Сицилийские посланцы видели все сражение с высоты домов Алькойля и были в восторге от блистательных подвигов, совершенных королем доном Педро и его воинами, так что все то время, пока шла битва, они говорили друг другу:
— Если Бог позволит, чтобы король прибыл на Сицилию, все французы будут убиты или побеждены, ибо все арагонцы, от короля до последнего солдата, идут на бой, как на праздник.

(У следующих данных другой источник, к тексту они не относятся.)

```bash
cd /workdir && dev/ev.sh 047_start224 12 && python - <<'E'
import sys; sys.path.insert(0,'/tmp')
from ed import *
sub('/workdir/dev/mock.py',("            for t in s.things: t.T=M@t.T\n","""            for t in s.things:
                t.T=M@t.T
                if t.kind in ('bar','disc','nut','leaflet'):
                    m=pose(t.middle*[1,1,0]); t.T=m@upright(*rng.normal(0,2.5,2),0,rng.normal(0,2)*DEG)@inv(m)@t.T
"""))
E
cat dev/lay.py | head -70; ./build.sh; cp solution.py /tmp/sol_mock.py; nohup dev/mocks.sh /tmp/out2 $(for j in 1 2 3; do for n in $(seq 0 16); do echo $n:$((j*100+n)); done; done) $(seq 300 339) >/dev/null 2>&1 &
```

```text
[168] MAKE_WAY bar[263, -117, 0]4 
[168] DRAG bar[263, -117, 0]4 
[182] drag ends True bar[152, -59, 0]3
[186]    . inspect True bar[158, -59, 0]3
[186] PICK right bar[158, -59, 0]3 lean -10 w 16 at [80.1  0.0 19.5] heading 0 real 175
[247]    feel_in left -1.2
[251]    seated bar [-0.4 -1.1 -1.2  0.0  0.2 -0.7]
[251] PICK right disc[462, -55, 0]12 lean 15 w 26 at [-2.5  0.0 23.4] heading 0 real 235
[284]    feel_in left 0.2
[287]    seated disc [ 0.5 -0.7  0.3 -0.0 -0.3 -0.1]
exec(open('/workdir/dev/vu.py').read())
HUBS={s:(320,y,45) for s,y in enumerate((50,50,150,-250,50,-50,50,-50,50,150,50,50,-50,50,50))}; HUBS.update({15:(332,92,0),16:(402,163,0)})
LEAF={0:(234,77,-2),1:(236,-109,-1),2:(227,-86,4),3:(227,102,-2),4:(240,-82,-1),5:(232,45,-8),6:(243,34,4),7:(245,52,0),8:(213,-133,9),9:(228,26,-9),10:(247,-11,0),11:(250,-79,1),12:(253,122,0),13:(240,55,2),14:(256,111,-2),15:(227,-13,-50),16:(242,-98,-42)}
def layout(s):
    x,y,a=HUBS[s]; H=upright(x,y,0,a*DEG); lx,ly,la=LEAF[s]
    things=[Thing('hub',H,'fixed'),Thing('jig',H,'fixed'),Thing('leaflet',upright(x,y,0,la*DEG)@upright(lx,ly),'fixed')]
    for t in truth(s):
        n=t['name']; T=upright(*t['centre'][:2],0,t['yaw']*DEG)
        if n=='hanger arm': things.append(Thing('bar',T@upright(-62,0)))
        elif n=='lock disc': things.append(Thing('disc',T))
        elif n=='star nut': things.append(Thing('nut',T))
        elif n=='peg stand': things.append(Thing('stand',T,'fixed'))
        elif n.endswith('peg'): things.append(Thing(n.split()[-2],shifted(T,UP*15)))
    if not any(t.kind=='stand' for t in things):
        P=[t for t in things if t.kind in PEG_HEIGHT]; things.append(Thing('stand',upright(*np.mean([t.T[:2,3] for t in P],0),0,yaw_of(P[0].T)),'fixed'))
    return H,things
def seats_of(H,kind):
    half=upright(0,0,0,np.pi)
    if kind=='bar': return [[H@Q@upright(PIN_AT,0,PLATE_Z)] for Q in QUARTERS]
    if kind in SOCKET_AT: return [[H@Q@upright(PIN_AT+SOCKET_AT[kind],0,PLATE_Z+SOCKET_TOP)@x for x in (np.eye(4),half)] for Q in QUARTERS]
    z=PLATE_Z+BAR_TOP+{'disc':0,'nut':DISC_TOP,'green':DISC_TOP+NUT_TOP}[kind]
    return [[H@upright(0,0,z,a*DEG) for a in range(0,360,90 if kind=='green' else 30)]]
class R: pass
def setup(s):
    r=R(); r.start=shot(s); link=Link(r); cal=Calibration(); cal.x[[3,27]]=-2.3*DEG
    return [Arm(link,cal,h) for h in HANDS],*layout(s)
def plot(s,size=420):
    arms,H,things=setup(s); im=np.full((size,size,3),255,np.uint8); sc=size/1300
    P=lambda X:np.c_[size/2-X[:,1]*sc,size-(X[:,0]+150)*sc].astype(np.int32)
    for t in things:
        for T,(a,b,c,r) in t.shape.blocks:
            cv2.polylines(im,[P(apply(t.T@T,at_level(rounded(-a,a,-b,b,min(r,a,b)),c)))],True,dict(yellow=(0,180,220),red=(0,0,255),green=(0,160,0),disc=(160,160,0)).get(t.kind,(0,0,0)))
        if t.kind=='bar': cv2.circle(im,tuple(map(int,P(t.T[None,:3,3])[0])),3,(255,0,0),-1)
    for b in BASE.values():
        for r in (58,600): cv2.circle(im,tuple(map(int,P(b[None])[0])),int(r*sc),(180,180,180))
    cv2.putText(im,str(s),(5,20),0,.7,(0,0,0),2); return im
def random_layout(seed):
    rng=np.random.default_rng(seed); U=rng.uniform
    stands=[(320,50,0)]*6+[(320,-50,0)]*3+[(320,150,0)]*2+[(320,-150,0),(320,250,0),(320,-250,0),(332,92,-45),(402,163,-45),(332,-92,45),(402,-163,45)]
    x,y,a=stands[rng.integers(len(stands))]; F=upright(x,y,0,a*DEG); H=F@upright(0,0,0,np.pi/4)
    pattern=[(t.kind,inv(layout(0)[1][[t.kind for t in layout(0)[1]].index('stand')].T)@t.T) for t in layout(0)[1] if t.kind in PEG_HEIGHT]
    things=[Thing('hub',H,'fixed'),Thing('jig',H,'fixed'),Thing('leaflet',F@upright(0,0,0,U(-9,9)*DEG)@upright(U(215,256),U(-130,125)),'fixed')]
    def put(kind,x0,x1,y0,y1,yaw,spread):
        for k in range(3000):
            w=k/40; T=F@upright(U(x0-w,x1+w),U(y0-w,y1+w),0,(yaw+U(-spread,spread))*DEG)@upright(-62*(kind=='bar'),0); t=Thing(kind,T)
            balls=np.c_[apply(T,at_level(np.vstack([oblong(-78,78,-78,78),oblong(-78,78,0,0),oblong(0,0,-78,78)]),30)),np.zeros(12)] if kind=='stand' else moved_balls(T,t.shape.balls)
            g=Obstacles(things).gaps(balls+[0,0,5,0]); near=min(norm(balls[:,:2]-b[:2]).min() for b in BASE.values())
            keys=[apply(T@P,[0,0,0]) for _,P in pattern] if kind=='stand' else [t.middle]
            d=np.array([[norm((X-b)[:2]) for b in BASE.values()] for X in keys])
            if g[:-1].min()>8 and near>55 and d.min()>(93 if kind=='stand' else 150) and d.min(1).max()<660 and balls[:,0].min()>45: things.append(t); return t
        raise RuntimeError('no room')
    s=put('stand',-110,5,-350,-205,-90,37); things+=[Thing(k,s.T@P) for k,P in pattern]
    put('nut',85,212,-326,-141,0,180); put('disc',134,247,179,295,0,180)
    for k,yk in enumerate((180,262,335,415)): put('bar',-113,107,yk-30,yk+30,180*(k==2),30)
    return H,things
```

Вечером дон Педро отдал приказ похоронить испанских солдат и сжечь тела сарацин, из опасения, как бы трупные испарения не испортили воздух и в лагере не начались болезни, как это произошло в лагере короля Людовика Святого в Тунисе.
На следующий день и через день победители тщетно ждали неприятеля: он отступил назад более чем на три льё, настолько велик был его страх, однако каждый день к нему со всех сторон стекалось столько людей, что их невозможно было сосчитать.